The trans fat ban reminds me vaguely of Milton Friedman's arguments in favor of the free market. He was a bit (understatement) of a relentless proponent of capitalism and its ability to regulate itself. Perhaps it would be a bit of a stretch to characterize his argument as an attempt to promote capitalism as "pure" democracy or something of that sort, "pure" in its disinterest towards the content of the individual: that is, capitalism treats everyone the same.

I've always found that argument interesting, and there is something immediately compelling about it, until of course you remember that, by pretending equality, it effaces the storied histories that are obstacles to any sort of real, or functional, equality, in society.

Nevertheless, I think the real problem with arguments in favor of the free-market, (and I think your comments about overly intrusive government are important here, Ben), is an epistemological one. Without transparency, without the ability of the consumer, citizen, or, simply, the individual to know, if he/she so chooses, what constitutes their food (or anything else), then arguments for a free market are moot, because they will always depend upon a fundamental division between those who control information/power and those who live within that narrowly controlled space. That is, the free market argument is circular, and can only be valid (although even this is doubtful) within an already functioning free market society where these hierarchies are taken for granted or are pre-existing.

And when I speak of transparency, I don't do so metaphysically. There is no truth about a product that must be revealed to consumers, but it is exactly the possibility of multiple narratives pretending facticity that argues so strongly in favor of a democratic political society instead of a free-market driven one.

What I mean is that the free market is the weak, cowardly form of democracy. It capitulates in its initial formulation, willing to trade content for form, fetishize the individual while stripping it of the agency that guarantees individuality in the first place.

And this is why I agree with Ben's unease towards the trans-fat ban. It's liberal democracy acting cowardly, narrowing the space in which democracy can take place so that the democracy itself is more palatable to those who control it.

All New York City should have done was mandate that the information by which consumers might make a reasonable decision be available, and then let consumers/citizens/individuals decide.

I should be able to eat a gigantic bucket of transfat if I wanted to. (I don't think I do. Unless it tastes like bacon. In which case I do.)

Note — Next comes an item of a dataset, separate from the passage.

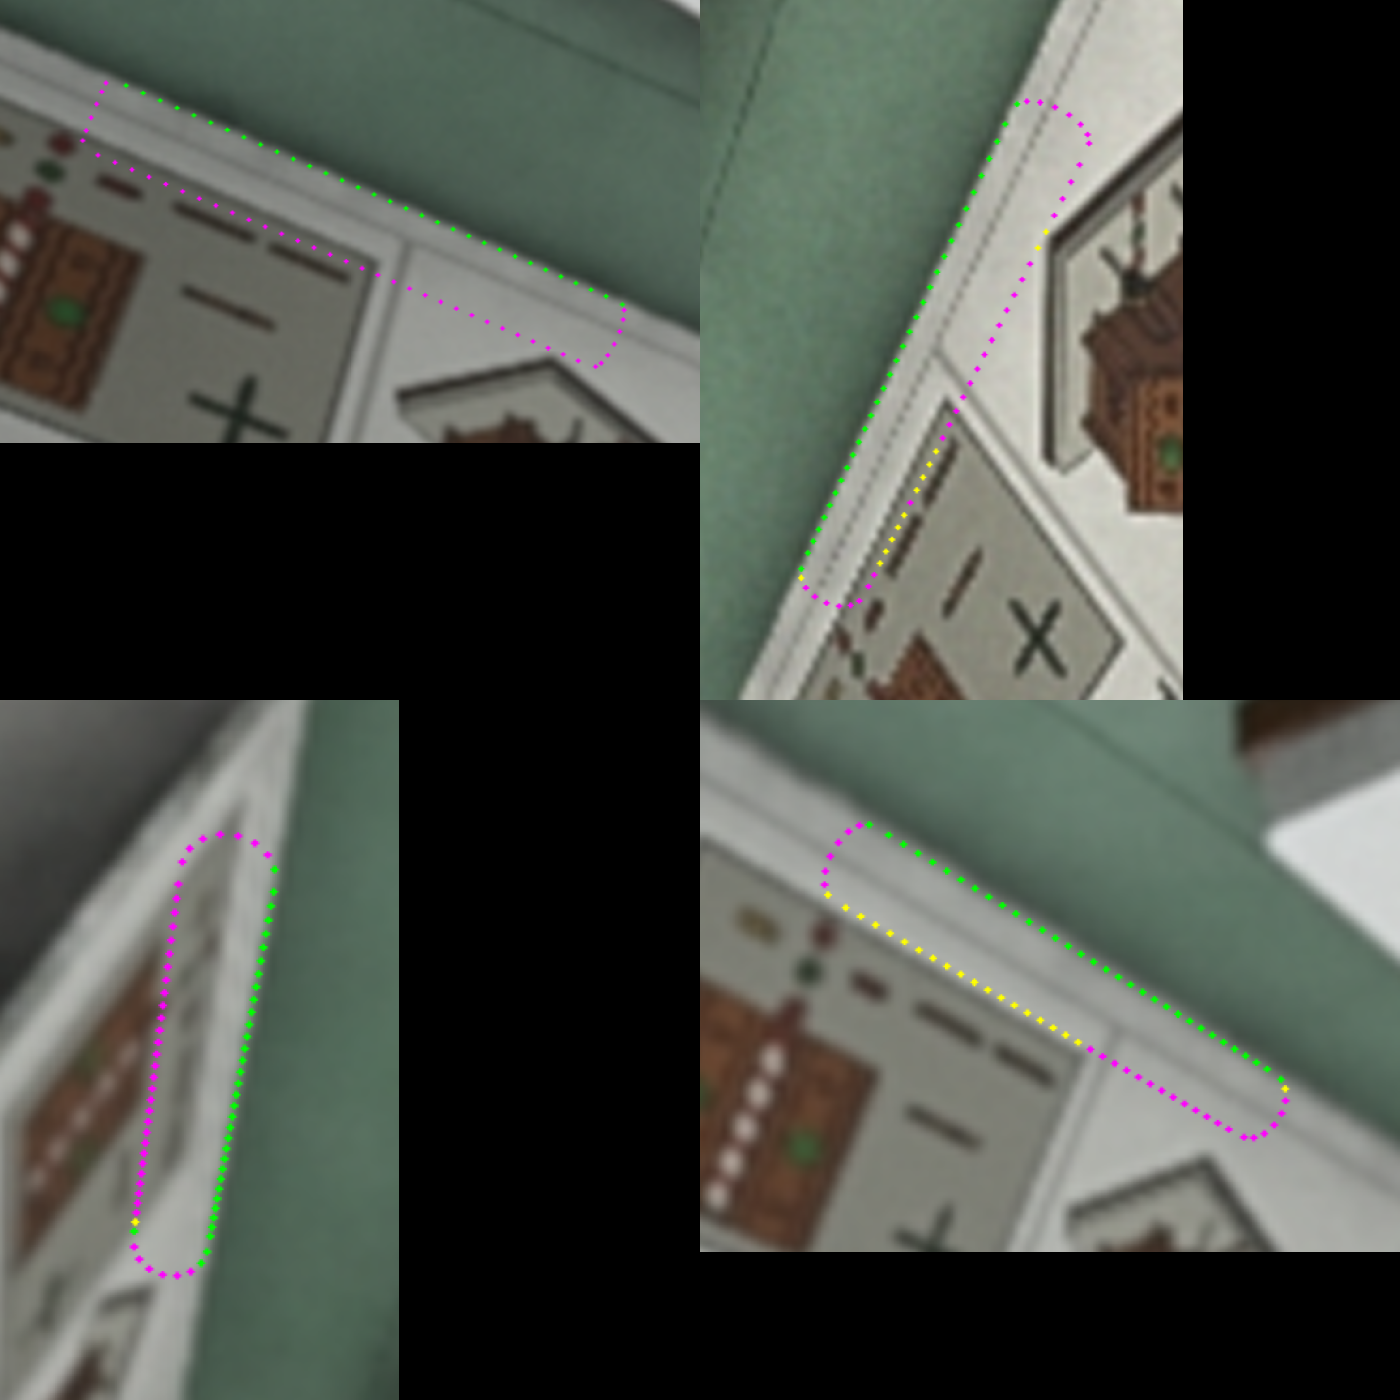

The New York legislation prevents those who wish to, to do damage to themselves, and in some ways this is a right. (Ben brings up an interesting argument that I'd pursue further if I had the time to, and that is, exactly how can we think of individual actions or choices as affecting only the individual. What is the mechanism by which we theoretically maintain the divisions between the cigarette issue and the trans fat issue?)

Anyway, because this is losing efficacy quickly, my central point is this: democracy should be about providing a plural context in which plural decisions are possible. The way to maximize this is epistemologically, by providing people with information, and all different sorts of it at that. By banning transfats, government denies the agency of its citizens, who are, in an ideal democracy, identical with itself, and thus, a rift opens, with government divided from those who theoretically invest it with power. (This is a bad thing.)

Fin.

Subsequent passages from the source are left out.